EXAMPLE 3CAPS marker development
In maize homozygous wild type SNP491 (or position 2091 of genomic sequence, SNP 2091) is G, which is recognized and cleaved by the restriction enzyme BceAI, whereas in homozygous dek grain mutant this site is a, which is not recognized by BceAI, and CAPS491 marker development is performed at this site (fig. 4). Theoretically, the wild type DNA amplification product contains 1 restriction site, can be cut into 302 and 115bp by BceAI restriction enzyme, and the DNA amplification product of the mutant dek has no restriction site, and the strip length is 417bp.
EXAMPLE 4 CAPS-labeled primer design and Synthesis
CAPS mark specific primer is designed according to the genome sequence of DEK48 gene, CAPS491-F primer (1791-1811 bp of genome sequence) is designed on the first intron of DEK48 gene, CAPS491-R primer (2189-2207 bp of genome sequence) is designed on the second exon, and the length of amplified fragment is 417bp. Primers were synthesized by the division of biological engineering (Shanghai).
The specific primer sequences are as follows:
CAPS491-F:5’-GGGGGGTAGTTGGACAAGAGC-3’;SEQ ID NO.6;
CAPS491-R:5’-CTGGCTTGATGCTCGGGTC-3’;SEQ ID NO.7。
example 5
A detection method for CAPS marks for identifying the number of corn gluten layers comprises the following specific steps:
(1) Extracting DNA of corn kernels to be detected;
the first step: about 0.1g of kernel endosperm was cut and placed into a 2mL centrifuge tube, and the steel beads were milled with Geno/Grinder and shaken at 1450rpm for 45s.

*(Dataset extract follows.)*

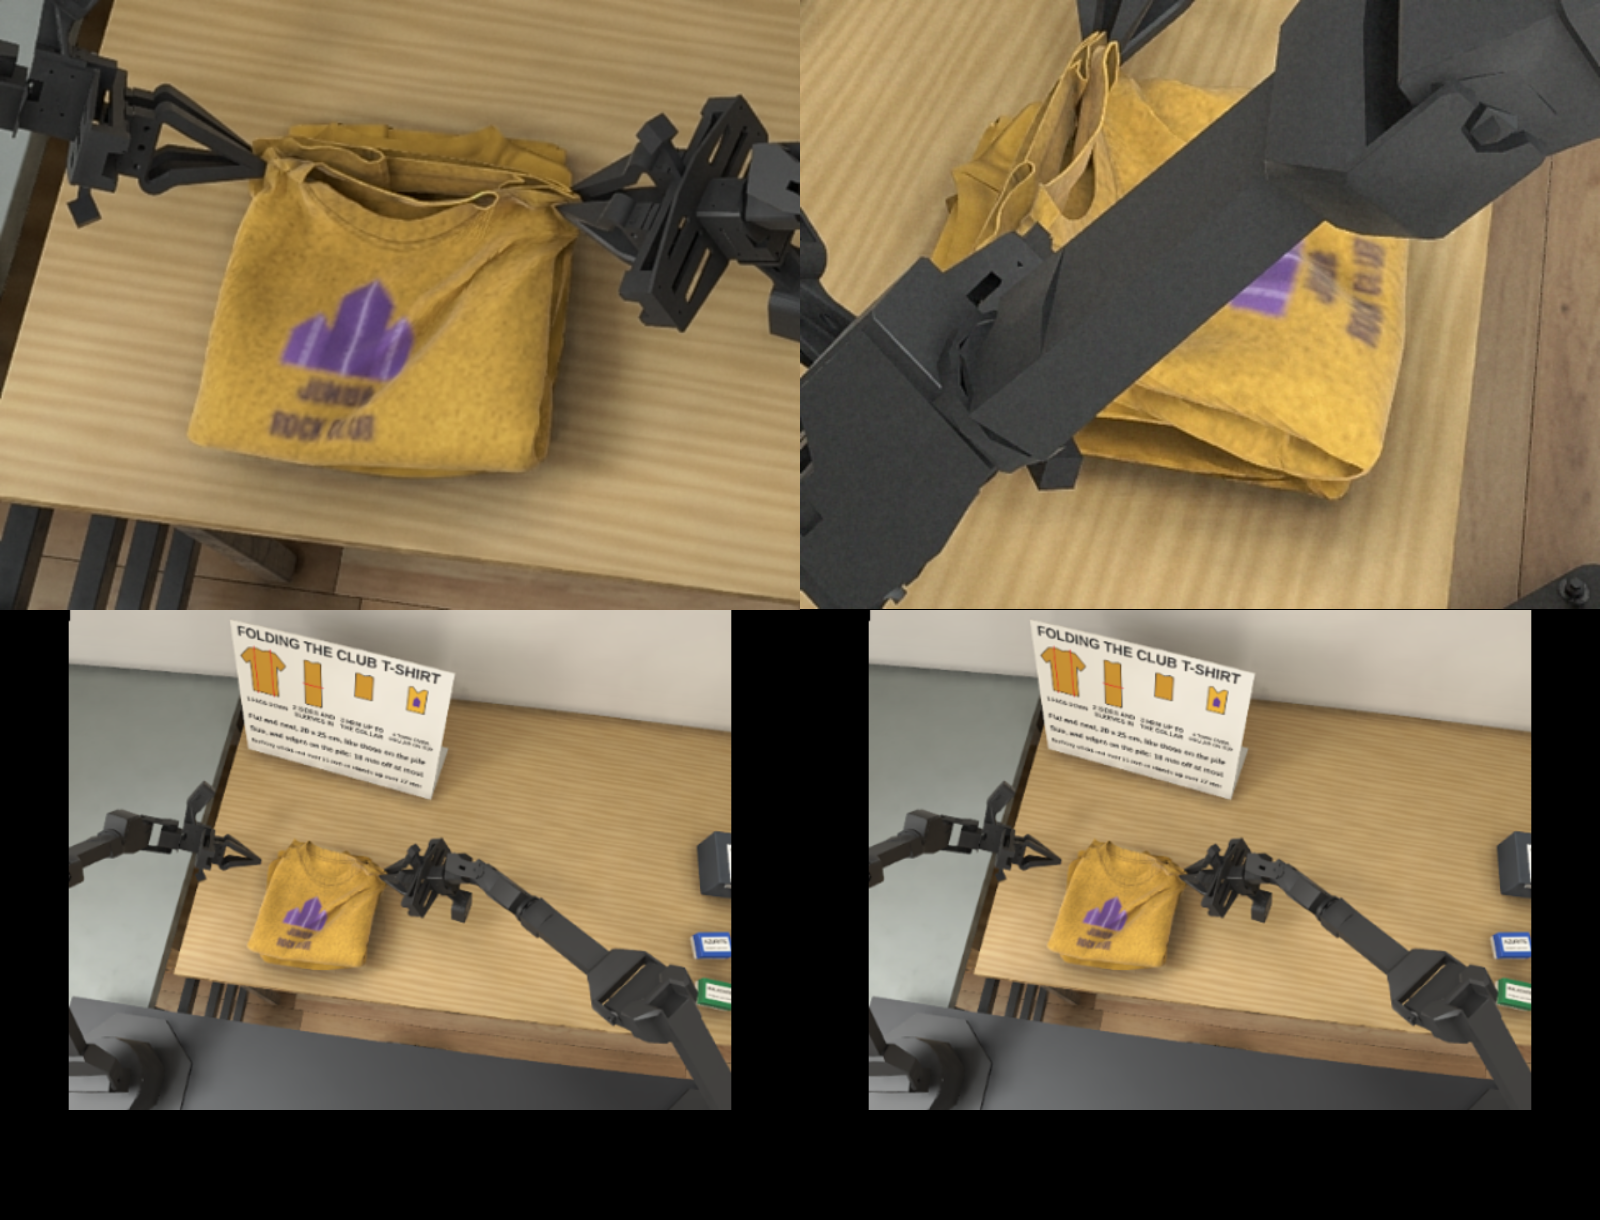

And a second step of: 600. Mu.L of the preheated 2% CTAB extract was added to each centrifuge tube with a lance, and the mixture was rapidly inverted and shaken well, and then placed into a 65℃water bath for 30min, and slightly shaken well once every 10 min.
And a third step of: 600 μl phenol was added: chloroform: isoamyl alcohol (25:24:1) extract was continuously extracted for 20min and centrifuged at 8000rpm for 15min. The supernatant was transferred to a new centrifuge tube. 2. Mu.LRNaseA (10 mg/mL) was added to each centrifuge tube and the tube was water-bath at 37℃for 30min.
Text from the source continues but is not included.